Interdiction des jeux vidéo en ligne pour les mineurs : « La décision de l’Etat chinois pourrait marquer un tournant »
La Chine compterait 720 millions de joueurs, de loin le pays qui compte le plus d’adeptes et qui abrite le plus gros acteur mondial, Tencent. Mais cette interdiction ne pose pas que des questions économiques.
Il faudrait pourtant se garder de sourire de la mesure, curiosité d’Etat totalitaire, avide de formater les esprits par une censure implacable. Cette décision pourrait marquer un tournant dans une industrie devenue considérable. Le marché des jeux vidéo représente des recettes mondiales de 300 milliards de dollars en 2020 (environ 253 milliards d’euros, chiffres Accenture), soit plus que le cinéma et la musique combinés.
On compterait 2,7 milliards de joueurs sur la planète dont… 720 millions de Chinois. De loin le pays qui compte le plus d’adeptes et qui abrite le plus gros acteur mondial, Tencent, à la fois champion des médias et de la communication avec sa messagerie WeChat, un mélange de Facebook, de Vivendi et d’Ubisoft. Il contrôle des jeux stars comme PUBG et Honor of Kings, qui ont chacun généré 2,5 milliards de dollars (environ 2,1 milliards d’euros) de recettes en 2020.
Une inquiétude mondiale
« Même pas mal », s’est empressée de clamer l’entreprise en approuvant la décision de Pékin. Après tout, les mineurs ne représentent qu’une petite partie des joueurs, près de 15 % du total, dans le pays et encore moins du chiffre d’affaires. Mais les analystes ont vite pointé le risque pour la société de voir se tarir sa source de nouveaux joueurs. Les trentenaires qui constituent son réservoir le plus profitable ont tous commencé en culotte courte.

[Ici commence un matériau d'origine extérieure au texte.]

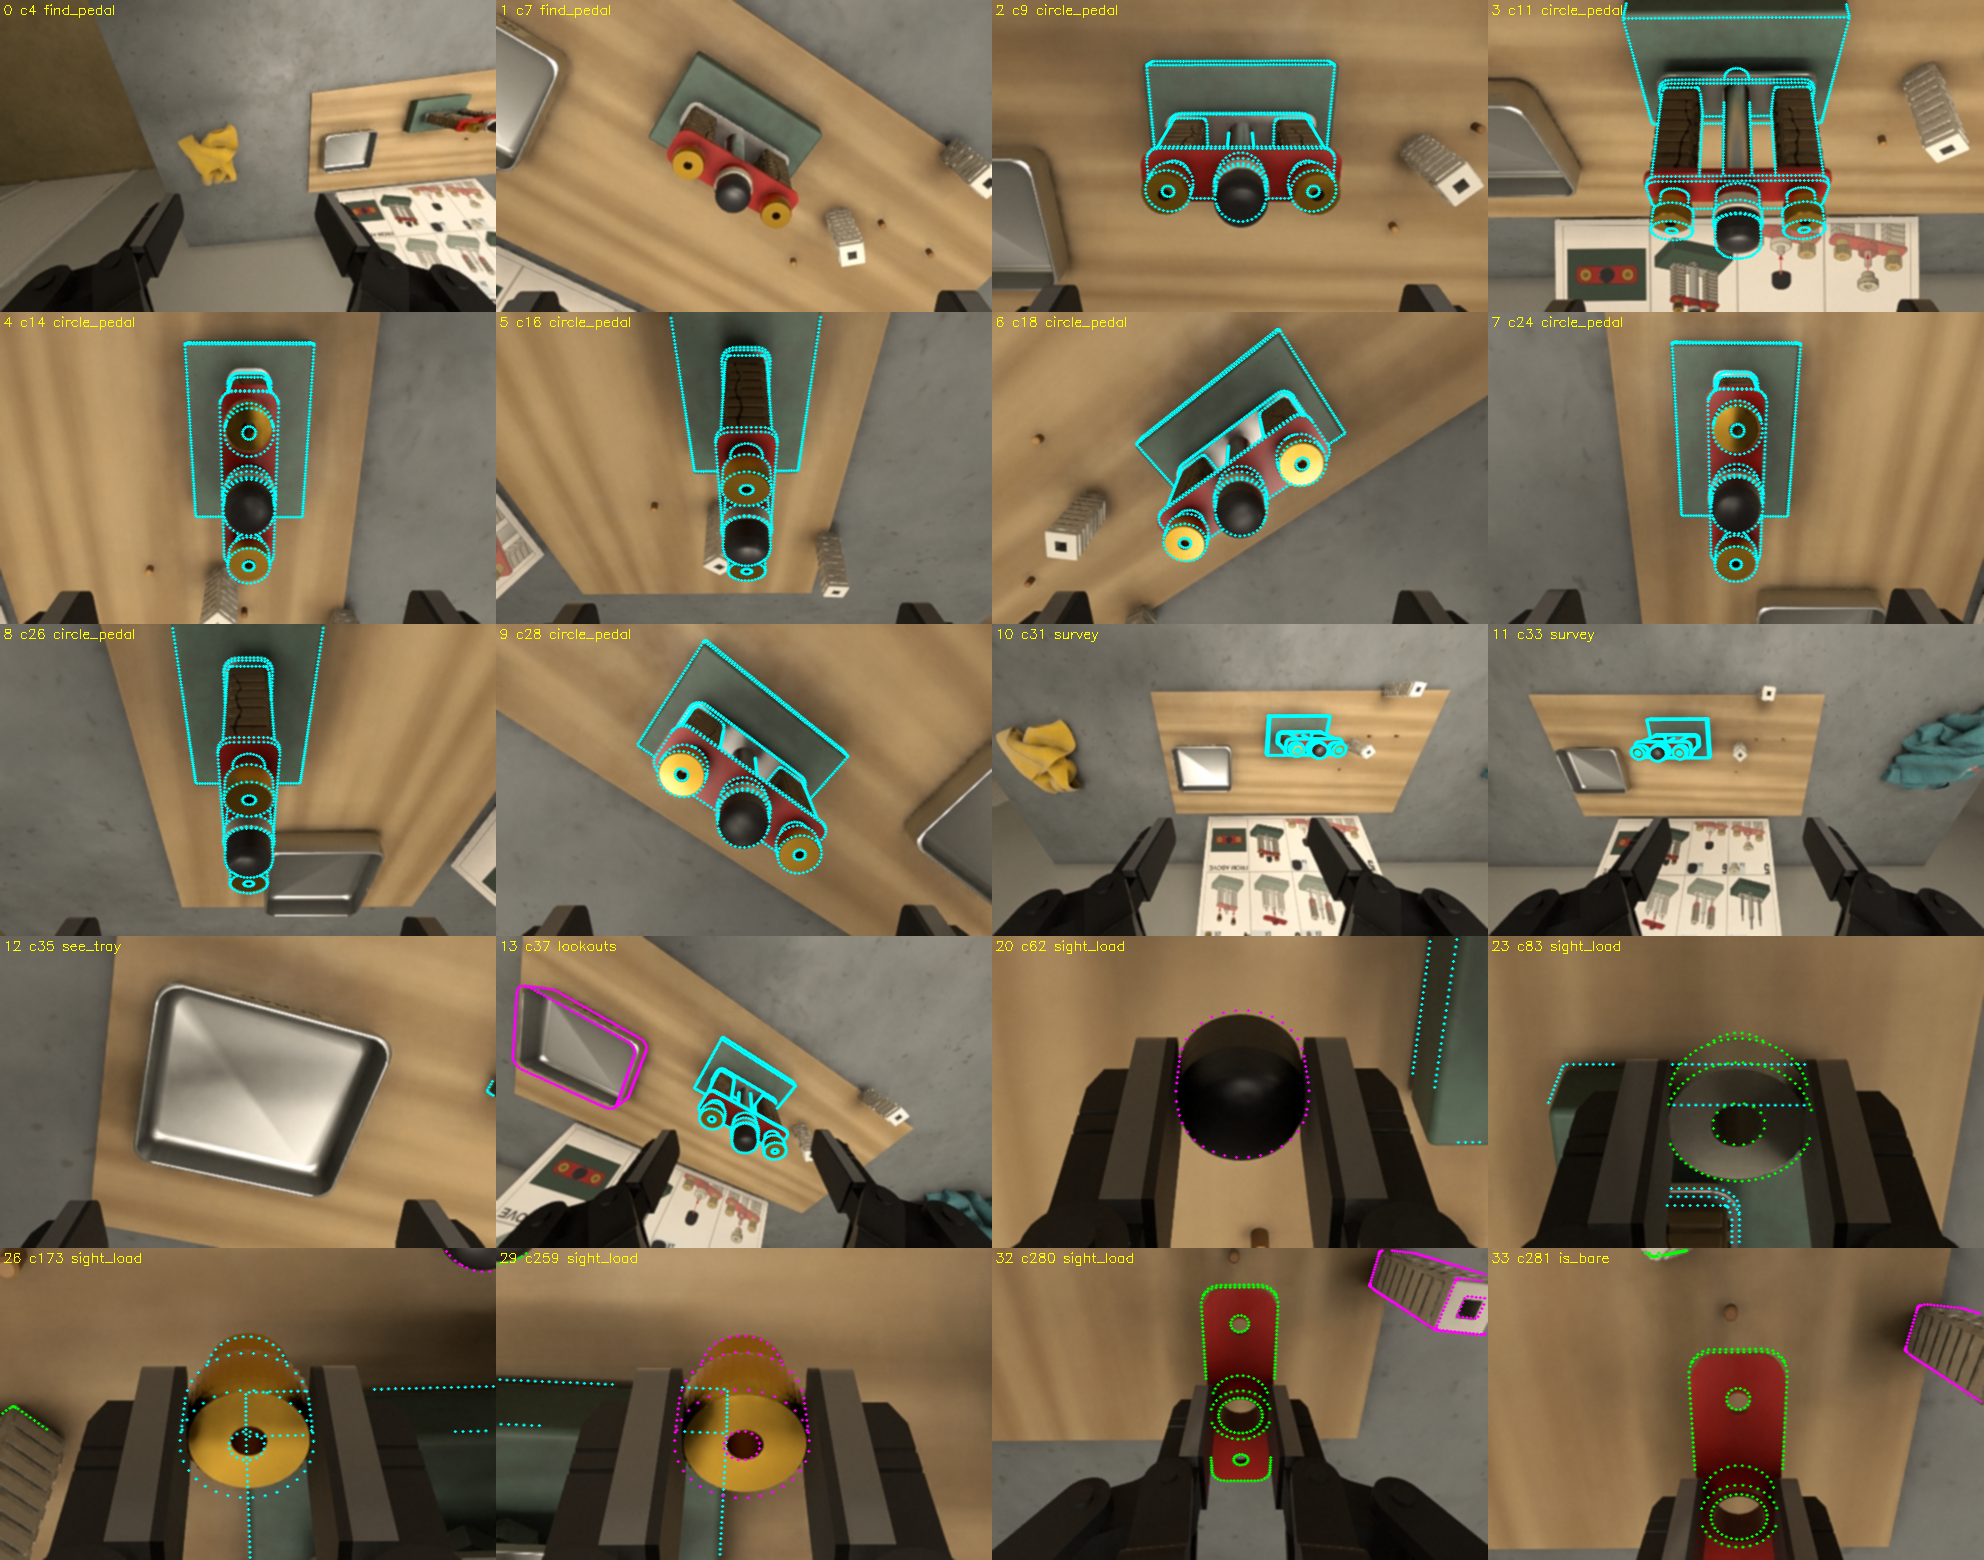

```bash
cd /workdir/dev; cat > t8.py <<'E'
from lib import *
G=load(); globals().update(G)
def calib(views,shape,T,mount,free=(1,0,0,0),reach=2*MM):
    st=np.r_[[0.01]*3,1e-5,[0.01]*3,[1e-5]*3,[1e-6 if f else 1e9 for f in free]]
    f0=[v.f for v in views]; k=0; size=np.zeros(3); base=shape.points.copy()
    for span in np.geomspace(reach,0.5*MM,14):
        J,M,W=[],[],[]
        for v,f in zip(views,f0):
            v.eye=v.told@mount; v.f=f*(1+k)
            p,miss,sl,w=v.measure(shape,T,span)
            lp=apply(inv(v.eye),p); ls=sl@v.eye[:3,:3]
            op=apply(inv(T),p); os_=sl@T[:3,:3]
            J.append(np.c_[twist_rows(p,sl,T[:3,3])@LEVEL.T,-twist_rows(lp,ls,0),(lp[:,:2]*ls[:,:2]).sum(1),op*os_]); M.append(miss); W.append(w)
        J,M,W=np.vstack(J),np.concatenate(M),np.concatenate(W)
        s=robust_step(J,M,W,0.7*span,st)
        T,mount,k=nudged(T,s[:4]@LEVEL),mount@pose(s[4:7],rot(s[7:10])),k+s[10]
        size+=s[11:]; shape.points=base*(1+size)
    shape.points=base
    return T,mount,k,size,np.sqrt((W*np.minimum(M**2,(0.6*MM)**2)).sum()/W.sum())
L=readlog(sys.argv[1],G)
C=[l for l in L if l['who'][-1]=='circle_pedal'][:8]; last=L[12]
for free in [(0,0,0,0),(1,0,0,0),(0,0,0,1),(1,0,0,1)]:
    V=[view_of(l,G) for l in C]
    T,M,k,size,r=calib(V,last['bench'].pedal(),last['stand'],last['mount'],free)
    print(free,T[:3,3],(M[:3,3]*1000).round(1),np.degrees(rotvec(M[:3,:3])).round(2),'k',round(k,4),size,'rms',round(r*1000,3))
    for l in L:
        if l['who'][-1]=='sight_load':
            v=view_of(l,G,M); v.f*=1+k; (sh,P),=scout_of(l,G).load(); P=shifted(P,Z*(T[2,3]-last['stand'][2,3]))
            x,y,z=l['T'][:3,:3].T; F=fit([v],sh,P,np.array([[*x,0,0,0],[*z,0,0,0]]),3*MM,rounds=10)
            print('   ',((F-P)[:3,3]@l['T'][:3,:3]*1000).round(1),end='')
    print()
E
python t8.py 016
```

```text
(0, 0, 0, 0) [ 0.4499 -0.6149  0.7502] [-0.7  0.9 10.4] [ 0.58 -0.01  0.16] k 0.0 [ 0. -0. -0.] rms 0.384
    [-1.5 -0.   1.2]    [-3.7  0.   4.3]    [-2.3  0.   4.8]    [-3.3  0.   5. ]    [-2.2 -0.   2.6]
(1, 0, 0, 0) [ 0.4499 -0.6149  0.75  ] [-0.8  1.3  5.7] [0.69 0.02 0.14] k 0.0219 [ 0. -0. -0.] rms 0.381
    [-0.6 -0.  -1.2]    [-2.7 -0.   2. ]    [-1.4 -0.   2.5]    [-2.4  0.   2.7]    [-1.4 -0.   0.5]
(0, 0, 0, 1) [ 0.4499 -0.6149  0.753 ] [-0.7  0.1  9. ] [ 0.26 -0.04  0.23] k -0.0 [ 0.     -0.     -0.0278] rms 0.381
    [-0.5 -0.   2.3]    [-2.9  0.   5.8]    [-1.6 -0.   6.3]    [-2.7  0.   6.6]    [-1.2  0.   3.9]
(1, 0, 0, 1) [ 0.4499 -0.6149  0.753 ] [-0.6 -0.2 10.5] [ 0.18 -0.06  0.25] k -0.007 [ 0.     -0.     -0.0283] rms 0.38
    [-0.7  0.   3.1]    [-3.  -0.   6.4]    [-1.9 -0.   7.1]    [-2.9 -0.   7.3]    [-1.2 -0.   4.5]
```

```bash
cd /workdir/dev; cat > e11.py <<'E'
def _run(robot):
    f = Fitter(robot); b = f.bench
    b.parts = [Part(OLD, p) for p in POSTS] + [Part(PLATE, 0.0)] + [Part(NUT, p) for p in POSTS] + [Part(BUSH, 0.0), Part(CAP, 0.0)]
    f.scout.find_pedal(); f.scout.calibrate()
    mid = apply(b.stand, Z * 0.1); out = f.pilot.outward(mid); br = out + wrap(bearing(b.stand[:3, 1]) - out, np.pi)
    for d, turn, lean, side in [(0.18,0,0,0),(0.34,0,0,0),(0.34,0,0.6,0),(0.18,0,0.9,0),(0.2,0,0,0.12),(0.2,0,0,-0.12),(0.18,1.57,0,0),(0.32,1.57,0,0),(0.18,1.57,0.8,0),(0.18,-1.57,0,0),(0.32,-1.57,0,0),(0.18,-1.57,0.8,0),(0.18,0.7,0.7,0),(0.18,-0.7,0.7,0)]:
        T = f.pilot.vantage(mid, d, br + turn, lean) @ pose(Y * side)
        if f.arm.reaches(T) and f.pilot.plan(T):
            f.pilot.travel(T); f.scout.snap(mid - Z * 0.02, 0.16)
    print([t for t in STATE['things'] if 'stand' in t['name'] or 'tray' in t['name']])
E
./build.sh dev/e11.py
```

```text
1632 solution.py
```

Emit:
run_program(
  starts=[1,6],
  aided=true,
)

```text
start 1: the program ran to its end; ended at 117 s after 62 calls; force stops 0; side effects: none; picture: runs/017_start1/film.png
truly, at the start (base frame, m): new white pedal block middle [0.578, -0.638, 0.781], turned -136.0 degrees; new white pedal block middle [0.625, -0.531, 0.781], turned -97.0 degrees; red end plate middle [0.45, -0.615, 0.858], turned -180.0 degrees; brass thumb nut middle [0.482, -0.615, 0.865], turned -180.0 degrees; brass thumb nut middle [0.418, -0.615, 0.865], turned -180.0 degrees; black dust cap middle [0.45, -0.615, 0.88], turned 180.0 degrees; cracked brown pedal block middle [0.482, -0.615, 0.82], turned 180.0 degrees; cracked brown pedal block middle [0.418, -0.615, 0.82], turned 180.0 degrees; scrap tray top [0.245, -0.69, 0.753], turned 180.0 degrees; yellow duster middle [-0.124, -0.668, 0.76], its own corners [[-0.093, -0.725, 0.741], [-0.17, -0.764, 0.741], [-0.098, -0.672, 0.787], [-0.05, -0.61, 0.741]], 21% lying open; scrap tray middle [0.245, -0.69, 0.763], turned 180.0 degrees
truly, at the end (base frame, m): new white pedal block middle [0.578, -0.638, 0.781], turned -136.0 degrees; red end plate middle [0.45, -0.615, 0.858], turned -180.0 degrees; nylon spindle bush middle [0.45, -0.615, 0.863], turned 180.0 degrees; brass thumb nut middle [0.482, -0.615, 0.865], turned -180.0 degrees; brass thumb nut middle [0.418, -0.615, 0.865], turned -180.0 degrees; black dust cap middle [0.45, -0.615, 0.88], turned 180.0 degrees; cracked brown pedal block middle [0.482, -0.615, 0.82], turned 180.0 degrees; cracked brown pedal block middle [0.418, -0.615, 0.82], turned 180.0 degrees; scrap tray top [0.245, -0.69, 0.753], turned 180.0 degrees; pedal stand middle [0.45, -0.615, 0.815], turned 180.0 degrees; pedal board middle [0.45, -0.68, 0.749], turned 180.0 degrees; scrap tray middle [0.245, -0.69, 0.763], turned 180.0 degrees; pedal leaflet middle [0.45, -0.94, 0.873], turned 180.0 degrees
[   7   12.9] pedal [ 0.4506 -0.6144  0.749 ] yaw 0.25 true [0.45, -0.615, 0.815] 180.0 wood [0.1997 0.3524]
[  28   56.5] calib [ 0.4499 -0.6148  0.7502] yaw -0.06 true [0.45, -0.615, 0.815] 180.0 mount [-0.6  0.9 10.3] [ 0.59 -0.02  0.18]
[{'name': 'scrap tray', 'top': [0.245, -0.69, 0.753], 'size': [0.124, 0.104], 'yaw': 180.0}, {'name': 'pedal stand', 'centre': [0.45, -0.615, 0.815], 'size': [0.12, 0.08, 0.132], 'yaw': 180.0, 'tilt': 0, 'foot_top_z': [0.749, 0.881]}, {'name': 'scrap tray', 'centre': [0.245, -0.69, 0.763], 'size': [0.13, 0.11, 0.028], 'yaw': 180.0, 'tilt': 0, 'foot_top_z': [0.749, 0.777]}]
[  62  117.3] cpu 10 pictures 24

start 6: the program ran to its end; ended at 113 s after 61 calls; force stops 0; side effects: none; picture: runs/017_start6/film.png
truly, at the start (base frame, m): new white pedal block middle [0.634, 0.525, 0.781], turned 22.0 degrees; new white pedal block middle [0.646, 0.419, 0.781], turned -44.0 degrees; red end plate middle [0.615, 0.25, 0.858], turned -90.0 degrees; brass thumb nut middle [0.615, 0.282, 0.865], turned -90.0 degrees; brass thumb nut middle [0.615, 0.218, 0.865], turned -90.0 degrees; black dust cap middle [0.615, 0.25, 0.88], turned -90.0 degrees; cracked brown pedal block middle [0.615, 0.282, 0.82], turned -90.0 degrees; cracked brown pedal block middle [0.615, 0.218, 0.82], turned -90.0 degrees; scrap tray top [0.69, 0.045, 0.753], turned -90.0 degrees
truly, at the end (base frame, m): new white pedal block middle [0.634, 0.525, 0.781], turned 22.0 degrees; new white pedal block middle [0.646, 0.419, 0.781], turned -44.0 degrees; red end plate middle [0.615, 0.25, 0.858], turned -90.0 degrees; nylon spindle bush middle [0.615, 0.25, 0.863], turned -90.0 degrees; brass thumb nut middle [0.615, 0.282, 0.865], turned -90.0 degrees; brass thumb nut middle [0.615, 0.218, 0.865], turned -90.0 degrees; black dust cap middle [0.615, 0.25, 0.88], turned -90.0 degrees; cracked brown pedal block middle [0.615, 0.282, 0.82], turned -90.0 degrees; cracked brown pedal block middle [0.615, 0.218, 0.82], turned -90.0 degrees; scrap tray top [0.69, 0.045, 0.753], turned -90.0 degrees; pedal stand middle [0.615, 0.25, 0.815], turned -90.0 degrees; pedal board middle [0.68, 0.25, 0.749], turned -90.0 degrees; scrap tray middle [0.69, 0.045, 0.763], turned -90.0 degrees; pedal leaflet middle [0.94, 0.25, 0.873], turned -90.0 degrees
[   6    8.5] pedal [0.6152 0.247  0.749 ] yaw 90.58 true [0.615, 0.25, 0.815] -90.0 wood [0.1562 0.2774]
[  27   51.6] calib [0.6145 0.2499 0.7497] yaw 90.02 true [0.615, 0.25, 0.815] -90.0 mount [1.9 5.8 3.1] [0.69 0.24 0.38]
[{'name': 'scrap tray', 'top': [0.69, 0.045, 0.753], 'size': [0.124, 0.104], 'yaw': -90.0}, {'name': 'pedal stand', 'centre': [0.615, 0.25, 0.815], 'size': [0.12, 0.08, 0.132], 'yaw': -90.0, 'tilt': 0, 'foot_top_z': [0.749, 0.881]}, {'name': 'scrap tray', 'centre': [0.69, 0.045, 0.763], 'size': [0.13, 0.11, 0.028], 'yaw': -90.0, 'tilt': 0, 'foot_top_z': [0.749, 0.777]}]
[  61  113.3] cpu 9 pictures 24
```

Nombre de parents ne parviennent plus à domestiquer l’usage des jeux par leurs enfants dès qu’ils abordent l’adolescence et qu’ils possèdent leur smartphone
Le problème pour l’industrie du jeu vidéo est que cette décision chinoise n’est que l’expression caricaturale d’une inquiétude qui traverse le monde entier sur l’addiction des plus jeunes à des pratiques parfois destructrices de leur temps de sommeil et de leur assiduité scolaire. En 2019, l’Organisation mondiale de la santé a classé le trouble du jeu vidéo (gaming disorder) comme une véritable maladie, avec ses conséquences sur la santé, la scolarisation et la socialisation. Selon les enquêtes, seuls quelques pour-cent des adeptes sont touchés, mais leur nombre a sérieusement augmenté avec la généralisation des jeux en ligne multijoueurs sur téléphone mobile.